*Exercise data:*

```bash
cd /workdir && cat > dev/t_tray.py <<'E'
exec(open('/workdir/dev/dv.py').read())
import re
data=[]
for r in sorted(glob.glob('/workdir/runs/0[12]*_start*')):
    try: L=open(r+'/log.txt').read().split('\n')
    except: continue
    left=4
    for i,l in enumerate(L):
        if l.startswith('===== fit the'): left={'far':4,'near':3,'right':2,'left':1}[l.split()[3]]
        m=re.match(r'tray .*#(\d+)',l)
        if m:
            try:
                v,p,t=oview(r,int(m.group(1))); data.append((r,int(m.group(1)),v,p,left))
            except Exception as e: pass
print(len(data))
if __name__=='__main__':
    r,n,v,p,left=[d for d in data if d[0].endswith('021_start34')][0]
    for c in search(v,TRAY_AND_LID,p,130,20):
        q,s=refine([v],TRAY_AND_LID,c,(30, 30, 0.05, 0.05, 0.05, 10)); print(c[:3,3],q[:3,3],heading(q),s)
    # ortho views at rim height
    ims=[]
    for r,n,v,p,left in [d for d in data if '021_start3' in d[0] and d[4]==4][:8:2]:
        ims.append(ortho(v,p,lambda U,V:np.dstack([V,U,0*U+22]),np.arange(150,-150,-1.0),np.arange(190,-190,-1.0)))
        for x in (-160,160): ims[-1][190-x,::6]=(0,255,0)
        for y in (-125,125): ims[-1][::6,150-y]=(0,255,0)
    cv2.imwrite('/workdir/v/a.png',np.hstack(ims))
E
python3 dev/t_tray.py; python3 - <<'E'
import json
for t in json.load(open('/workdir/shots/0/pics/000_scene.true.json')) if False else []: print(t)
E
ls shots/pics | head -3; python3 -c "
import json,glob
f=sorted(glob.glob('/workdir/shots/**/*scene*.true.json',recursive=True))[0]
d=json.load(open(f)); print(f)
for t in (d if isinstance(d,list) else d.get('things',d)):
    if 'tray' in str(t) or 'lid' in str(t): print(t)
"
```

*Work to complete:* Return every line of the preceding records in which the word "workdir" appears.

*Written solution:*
cd /workdir && cat > dev/t_tray.py <<'E'
exec(open('/workdir/dev/dv.py').read())
for r in sorted(glob.glob('/workdir/runs/0[12]*_start*')):
    cv2.imwrite('/workdir/v/a.png',np.hstack(ims))
for t in json.load(open('/workdir/shots/0/pics/000_scene.true.json')) if False else []: print(t)
f=sorted(glob.glob('/workdir/shots/**/*scene*.true.json',recursive=True))[0]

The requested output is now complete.